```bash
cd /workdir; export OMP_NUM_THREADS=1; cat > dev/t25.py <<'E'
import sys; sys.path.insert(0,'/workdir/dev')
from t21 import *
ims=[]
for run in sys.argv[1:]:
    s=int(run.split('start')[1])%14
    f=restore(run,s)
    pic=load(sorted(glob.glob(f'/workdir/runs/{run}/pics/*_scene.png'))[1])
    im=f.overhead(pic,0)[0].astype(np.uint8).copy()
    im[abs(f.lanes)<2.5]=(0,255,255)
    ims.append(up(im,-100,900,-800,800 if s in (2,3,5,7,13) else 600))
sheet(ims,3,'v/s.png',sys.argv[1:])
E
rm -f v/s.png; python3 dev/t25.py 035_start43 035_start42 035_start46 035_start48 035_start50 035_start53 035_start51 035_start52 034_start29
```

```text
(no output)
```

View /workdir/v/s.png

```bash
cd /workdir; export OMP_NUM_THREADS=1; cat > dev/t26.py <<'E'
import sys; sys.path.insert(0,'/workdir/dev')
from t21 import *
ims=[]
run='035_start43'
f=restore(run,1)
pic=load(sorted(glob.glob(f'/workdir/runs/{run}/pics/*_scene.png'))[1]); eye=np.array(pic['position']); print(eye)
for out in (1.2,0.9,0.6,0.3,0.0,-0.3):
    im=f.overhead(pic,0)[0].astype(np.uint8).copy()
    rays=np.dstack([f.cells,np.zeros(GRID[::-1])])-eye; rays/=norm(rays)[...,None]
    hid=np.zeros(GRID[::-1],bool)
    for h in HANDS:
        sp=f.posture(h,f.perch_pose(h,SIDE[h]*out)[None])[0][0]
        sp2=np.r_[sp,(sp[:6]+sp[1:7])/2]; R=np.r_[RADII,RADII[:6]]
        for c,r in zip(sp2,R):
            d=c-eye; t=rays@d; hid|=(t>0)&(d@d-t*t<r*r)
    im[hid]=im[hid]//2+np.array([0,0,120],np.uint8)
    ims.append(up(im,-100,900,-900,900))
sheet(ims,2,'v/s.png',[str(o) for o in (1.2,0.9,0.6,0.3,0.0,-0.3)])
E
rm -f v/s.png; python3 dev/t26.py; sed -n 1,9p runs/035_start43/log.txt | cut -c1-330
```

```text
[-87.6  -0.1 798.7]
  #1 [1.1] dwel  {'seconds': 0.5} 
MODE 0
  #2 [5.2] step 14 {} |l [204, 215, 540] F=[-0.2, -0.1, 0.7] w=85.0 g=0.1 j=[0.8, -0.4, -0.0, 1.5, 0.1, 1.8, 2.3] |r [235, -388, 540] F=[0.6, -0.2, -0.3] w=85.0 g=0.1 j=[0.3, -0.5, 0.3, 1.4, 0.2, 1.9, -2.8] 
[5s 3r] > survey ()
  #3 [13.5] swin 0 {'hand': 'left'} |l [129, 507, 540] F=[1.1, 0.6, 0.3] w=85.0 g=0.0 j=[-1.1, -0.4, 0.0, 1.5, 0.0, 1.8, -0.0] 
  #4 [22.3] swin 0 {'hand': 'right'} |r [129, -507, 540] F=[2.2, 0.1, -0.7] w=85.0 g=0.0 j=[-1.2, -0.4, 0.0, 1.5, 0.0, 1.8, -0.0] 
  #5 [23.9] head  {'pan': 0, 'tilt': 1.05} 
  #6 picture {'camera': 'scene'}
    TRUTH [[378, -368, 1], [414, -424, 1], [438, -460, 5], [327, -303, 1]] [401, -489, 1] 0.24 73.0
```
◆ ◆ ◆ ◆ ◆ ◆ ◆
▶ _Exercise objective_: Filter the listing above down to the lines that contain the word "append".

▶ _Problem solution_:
    ims.append(up(im,-100,900,-800,800 if s in (2,3,5,7,13) else 600))
    ims.append(up(im,-100,900,-900,900))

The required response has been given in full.